Não pode haver dúvida de que o longa paraguaio As Herdeiras, de Marcelo Martinessi, foi a produção mais consagrada no recente Festival de Gramado. Deixou a serra gaúcha com prêmios em seis categorias da mostra latina: melhor filme, direção, roteiro, atriz (Kikitos para o trio central, Ana Brun, Margarita Irún e Ana Ivanova) e os troféus do júri da crítica e do júri popular.
– Nos alegrou muito ganhar esses prêmios. Em primeiro lugar, pelo nível do festival, e também pela repercussão positiva que a premiação teve no Paraguai em um momento muito importante. Uma lei de cinema foi aprovada no Paraguai no dia 5 de julho passado, está em processo de regulamentação, e uma notícia como essa nos ajuda a ter visibilidade e a fazer com que as autoridades entendam o quanto é importante que nosso país seja reconhecido por algo positivo como o cinema – disse o diretor em entrevista a Zero Hora.
Agora, As Herdeiras tenta obter no circuito comercial brasileiro a mesma recepção calorosa com que foi brindada no festival.
Na trama, Chela (Ana Brun) e Chiqui (Margarita Irún) vivem uma vida problemática. Ambas vêm de famílias abastadas, mas, arruinadas e acossadas pela crise econômica, agora vendem os requintados objetos e mobílias que receberam de herança de suas famílias. Chiqui, a mais extrovertida, é quem organiza a rotina do casal, tanto a social (na primeira cena, ela praticamente arranca sua companheira da cama para ambas irem a uma festa) quanto a financeira. Chela, a mais retraída, não gosta de sair de casa, tem medo de dirigir e parece ter uma completa dependência da parceira. Até que, devido a alguns papéis mal assinados, Chiqui é condenada à prisão por fraude fiscal, e Chela é obrigada a deixar a segurança de seu casulo doméstico decadente e redescobrir a si mesma no exato momento em que parecia ter perdido tudo.

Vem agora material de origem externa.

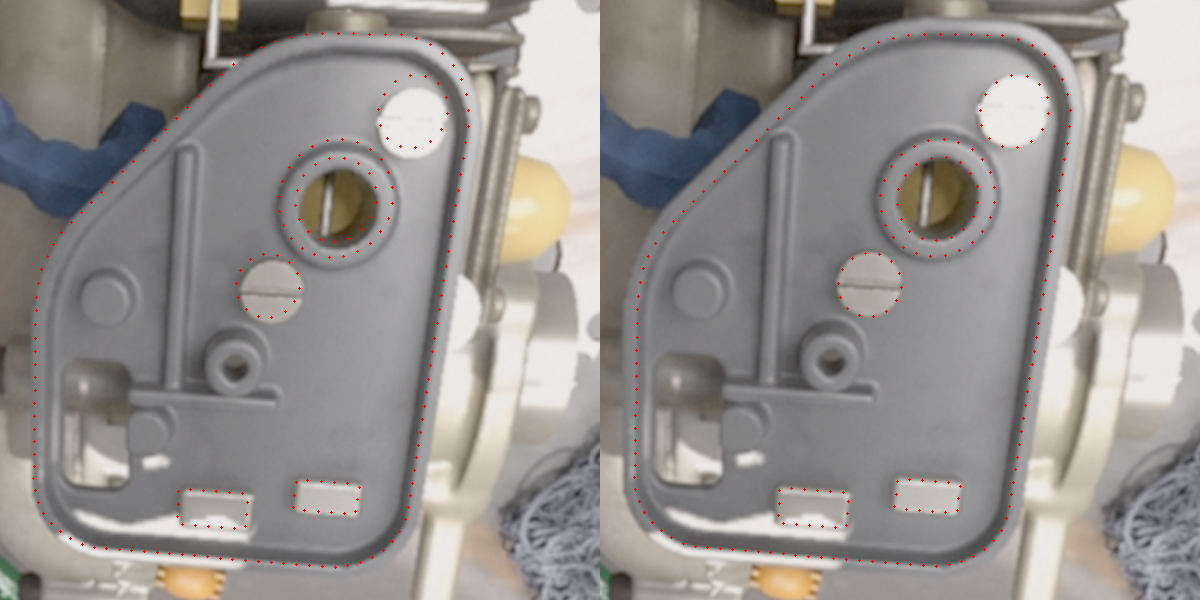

– Para uma mulher que sempre esteve encerrada em seus privilégios, essa crise seria uma oportunidade de sentir a vida com mais proximidade. Quase como se o coração dela voltasse a bater com força. Senti que esse personagem central de Chela era quase como uma pessoa morta, trancada, imóvel, e alguma coisa acontecia que a fazia sair dessa comodidade e a obrigava a se mover - diz o diretor.
Esse renascimento se dá pela superação de medos e inseguranças. Antes assustada na direção de um automóvel, Chela passa a ser uma espécie de motorista para algumas de suas vizinhas mais velhas. Nessa nova atividade, também vem a conhecer Andy, uma exuberante mulher mais jovem que faz reflorescer o desejo na apagada protagonista.
As Herdeiras, de certo modo, segue uma tendência forte do cinema recente da América Latina, a da reflexão ficcional sobre os rumos de um continente imerso em uma grave crise financeira. O que muda no foco da estreia de Martinessi na direção de longas é a abordagem. Enquanto outras obras presentes no próprio Festival de Gramado, como os brasileiros Mormaço e A Voz do Silêncio, lidam com personagens de classes médias e menos favorecidas sobrevivendo à crise, Martinessi decidiu lançar um olhar à vida de aparências das classes mais confortáveis.
– Nesse caso, o que eu queria abordar eram pessoas das quais sou mais próximo. Sou de uma classe privilegiada no Paraguai, que é um país muito injusto, no qual há uma classe dominante que até hoje segue mantendo privilégios por meio de grandes injustiças tributárias e a partir de uma grande injustiça social. É um mundo do qual me sinto mais próximo, mas também, por outro lado, queria falar das margens dessa classe. Não queria enfocar os que dominam e tomam as decisões, mas as pessoas que sofrem à margem, a partir, nesse caso, de uma crise financeira e da sua opção sexual.
Favorecidas por sua condição de mulheres de classe alta, Chiqui e Chela são um casal sem que isso escandalize as pessoas próximas. Já no Paraguai real, a escolha de um casal de mulheres como centro da narrativa provocou polêmica na conservadora sociedade local.
– O filme foi bem recebido pela imprensa e pelo público, mas, lamentavelmente, não muito bem por algumas autoridades. Quando a equipe do filme foi recebida para uma homenagem no Senado do Paraguai, após ser premiado no Festival de Berlim (Urso de Prata de melhor atriz para Ana Brun), senadores conservadores decidiram não comparecer, e uma das senadoras de um partido conservador gritou ofensas para Ana Brun, sem conseguir sequer entender a diferença entre uma atriz em um papel e em sua vida pessoal. Isso nos fez perceber o quão atrasadas estão as autoridades com respeito à sociedade em que vivemos – conta Martinessi.
As Herdeiras
De Marcelo Martinessi
Drama, Paraguai/Alemanha, 2018, 95min, 12 anos.